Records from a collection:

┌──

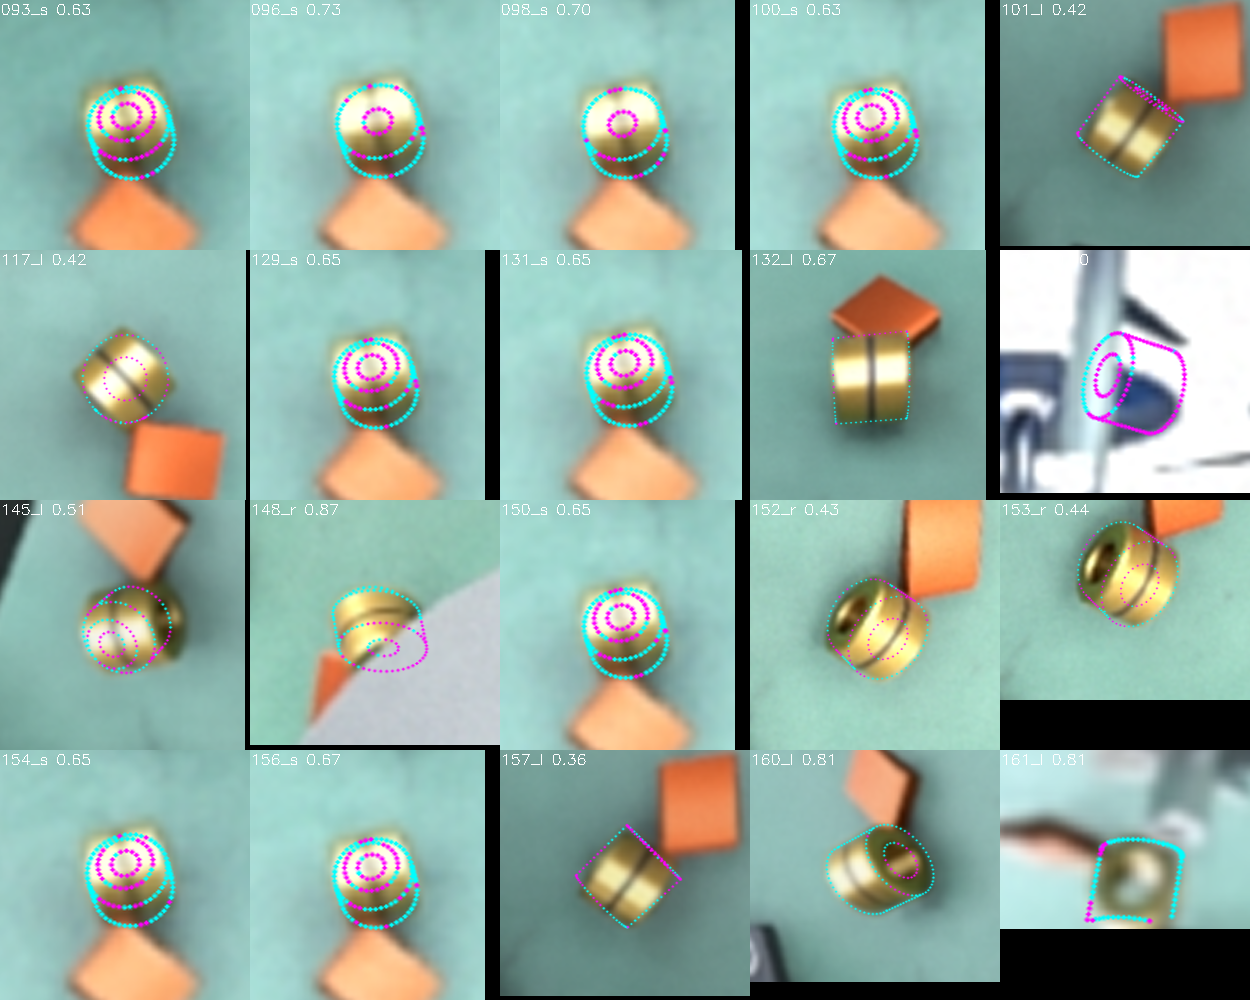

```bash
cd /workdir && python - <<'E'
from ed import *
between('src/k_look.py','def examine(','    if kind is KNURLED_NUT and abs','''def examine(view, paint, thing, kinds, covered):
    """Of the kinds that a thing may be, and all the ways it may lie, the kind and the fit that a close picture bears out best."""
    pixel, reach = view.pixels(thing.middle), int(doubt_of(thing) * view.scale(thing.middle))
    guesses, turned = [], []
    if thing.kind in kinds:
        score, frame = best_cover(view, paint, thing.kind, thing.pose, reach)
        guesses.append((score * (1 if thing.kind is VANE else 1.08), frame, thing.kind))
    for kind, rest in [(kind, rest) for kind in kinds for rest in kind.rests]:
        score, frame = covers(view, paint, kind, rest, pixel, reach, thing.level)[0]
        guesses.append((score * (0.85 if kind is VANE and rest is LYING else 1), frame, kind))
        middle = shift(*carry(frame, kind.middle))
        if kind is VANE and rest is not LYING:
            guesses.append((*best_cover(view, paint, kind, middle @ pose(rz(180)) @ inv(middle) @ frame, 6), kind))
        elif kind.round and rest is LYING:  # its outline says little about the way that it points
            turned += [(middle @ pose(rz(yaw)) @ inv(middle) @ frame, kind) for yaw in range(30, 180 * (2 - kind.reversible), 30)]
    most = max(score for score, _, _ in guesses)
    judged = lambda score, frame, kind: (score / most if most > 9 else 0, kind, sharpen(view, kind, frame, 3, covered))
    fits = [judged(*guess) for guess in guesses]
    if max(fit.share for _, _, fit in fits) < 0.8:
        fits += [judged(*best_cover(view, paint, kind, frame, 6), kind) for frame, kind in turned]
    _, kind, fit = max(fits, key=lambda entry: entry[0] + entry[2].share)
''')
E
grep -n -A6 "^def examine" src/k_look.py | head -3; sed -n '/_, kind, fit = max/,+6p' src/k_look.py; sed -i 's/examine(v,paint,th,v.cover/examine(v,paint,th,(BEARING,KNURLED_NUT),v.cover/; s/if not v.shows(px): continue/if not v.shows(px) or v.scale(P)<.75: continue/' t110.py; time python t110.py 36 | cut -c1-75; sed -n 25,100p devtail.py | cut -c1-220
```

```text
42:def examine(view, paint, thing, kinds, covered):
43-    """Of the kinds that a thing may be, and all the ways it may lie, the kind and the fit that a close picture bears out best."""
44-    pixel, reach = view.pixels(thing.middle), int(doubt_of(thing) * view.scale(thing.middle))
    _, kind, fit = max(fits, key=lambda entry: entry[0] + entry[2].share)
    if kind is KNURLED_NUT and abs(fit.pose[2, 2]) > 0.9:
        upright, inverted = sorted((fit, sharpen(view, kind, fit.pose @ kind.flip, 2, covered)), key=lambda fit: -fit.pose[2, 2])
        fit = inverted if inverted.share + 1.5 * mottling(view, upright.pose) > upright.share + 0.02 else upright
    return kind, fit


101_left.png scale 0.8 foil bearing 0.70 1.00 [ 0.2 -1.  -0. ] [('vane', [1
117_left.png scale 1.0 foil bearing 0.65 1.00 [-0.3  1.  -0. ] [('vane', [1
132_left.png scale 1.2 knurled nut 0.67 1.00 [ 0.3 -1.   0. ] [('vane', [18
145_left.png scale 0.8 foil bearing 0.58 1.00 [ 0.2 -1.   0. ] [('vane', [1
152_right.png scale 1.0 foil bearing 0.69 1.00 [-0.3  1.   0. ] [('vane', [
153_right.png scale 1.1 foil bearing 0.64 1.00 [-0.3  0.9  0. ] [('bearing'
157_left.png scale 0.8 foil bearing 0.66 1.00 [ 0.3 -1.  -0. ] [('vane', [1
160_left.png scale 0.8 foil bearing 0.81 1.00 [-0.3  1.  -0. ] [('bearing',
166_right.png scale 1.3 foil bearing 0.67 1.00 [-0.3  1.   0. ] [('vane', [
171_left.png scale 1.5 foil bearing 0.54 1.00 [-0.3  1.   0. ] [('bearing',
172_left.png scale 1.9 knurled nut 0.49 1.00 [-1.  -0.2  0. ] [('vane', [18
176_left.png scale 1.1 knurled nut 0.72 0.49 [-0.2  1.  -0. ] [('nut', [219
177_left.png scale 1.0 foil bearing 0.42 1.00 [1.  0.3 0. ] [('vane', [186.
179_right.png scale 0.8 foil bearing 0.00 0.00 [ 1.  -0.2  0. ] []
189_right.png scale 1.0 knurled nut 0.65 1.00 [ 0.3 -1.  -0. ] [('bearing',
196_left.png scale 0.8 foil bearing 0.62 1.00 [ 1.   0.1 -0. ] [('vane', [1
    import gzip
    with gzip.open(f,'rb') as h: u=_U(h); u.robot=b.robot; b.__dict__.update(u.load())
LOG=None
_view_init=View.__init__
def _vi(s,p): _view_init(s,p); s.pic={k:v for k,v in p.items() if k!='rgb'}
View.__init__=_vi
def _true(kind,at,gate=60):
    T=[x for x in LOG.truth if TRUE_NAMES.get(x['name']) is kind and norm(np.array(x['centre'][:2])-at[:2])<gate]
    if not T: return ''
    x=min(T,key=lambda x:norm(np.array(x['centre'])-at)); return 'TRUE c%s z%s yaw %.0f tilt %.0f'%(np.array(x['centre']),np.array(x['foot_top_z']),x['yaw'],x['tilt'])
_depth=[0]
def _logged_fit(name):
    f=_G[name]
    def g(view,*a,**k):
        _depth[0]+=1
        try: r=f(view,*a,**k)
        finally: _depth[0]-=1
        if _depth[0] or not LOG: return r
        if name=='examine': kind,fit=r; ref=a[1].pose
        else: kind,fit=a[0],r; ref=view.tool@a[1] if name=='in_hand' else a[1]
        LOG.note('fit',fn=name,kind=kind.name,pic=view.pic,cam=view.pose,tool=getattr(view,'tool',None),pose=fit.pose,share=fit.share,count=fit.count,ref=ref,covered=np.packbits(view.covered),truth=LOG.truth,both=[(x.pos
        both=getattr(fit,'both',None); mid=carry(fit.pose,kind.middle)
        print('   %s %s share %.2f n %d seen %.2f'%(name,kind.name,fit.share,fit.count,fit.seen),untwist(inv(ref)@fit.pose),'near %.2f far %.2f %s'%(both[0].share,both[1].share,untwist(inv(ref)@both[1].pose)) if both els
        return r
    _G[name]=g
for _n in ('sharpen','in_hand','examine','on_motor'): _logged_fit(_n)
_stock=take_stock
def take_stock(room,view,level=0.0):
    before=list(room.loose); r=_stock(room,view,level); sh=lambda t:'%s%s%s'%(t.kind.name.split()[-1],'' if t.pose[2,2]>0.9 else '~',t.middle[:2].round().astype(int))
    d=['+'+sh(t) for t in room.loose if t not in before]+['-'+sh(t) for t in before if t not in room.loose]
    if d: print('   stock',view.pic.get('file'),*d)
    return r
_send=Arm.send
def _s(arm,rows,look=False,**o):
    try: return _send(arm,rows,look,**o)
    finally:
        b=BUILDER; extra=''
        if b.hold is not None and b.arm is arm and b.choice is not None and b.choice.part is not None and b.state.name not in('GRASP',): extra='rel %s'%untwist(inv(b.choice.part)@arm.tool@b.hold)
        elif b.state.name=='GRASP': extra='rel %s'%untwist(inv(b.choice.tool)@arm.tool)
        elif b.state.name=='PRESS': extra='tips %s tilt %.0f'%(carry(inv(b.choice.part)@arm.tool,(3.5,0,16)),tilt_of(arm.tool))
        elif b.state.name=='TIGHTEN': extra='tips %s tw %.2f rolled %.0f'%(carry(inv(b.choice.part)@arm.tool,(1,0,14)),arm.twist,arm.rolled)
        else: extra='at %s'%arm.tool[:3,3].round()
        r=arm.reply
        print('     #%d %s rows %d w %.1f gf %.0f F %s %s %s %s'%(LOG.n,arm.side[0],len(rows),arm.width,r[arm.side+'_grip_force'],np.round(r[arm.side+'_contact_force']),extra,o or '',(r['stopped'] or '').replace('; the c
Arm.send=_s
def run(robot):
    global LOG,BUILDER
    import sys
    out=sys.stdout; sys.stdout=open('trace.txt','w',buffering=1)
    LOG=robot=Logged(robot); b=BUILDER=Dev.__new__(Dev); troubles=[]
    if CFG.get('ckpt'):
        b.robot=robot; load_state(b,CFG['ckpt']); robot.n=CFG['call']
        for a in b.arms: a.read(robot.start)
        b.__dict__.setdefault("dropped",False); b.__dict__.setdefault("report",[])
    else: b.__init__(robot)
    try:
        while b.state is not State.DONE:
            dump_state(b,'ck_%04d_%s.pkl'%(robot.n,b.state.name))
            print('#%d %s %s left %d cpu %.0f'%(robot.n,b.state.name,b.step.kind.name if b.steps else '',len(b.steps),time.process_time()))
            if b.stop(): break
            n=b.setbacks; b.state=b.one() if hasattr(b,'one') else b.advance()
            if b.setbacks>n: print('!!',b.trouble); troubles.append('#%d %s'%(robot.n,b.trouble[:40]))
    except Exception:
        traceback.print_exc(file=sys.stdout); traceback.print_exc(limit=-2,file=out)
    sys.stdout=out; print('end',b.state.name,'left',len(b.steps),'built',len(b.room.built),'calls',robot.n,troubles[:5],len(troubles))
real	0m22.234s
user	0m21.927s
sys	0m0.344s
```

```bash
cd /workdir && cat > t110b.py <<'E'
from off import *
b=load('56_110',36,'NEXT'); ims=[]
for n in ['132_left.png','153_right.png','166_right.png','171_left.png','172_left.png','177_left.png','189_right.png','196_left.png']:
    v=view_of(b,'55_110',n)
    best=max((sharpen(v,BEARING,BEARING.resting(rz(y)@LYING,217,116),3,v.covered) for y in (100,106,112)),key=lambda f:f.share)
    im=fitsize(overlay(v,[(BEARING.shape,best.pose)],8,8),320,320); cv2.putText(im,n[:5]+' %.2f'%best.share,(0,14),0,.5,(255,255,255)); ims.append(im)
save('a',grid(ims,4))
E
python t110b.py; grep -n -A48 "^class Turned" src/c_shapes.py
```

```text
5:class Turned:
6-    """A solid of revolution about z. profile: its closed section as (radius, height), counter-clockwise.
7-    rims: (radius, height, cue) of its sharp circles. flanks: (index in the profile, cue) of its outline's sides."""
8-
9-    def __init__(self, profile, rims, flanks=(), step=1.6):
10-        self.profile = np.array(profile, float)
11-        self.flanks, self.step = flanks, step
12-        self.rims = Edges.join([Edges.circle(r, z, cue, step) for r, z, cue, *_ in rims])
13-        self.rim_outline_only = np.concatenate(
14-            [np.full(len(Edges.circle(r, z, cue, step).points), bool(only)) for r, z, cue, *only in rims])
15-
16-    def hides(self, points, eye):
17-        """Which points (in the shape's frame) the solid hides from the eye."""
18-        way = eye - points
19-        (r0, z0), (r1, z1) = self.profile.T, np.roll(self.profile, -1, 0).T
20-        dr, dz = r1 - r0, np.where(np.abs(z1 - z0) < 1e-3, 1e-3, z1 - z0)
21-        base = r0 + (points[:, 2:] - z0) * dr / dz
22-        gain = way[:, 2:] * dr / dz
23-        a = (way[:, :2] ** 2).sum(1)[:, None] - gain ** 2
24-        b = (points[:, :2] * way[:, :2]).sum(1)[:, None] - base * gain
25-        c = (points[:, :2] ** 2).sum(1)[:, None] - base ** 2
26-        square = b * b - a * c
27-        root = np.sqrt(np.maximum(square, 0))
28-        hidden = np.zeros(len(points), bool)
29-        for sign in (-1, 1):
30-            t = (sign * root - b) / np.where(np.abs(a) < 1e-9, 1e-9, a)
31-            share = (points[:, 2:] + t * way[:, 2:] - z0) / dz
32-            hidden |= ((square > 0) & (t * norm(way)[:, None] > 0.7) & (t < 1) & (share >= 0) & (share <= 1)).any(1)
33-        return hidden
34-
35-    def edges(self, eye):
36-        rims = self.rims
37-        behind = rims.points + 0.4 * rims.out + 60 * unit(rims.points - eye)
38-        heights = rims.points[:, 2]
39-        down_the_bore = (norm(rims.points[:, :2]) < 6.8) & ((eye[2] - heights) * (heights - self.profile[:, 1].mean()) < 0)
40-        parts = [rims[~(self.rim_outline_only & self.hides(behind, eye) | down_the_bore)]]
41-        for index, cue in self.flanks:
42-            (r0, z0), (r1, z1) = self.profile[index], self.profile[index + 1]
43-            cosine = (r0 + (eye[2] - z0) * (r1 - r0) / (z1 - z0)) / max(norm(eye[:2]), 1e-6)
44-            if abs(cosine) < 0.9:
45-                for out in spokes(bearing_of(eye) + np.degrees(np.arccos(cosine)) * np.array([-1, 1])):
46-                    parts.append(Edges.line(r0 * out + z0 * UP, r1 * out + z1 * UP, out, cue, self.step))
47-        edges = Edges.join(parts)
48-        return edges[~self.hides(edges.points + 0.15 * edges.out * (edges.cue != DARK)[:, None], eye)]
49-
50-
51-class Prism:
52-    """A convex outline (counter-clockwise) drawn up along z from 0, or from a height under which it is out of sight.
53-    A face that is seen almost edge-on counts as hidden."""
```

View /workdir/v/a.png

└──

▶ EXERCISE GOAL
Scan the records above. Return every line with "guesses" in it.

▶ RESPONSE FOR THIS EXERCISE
    guesses, turned = [], []
        guesses.append((score * (1 if thing.kind is VANE else 1.08), frame, thing.kind))
        guesses.append((score * (0.85 if kind is VANE and rest is LYING else 1), frame, kind))
            guesses.append((*best_cover(view, paint, kind, middle @ pose(rz(180)) @ inv(middle) @ frame, 6), kind))
    most = max(score for score, _, _ in guesses)
    fits = [judged(*guess) for guess in guesses]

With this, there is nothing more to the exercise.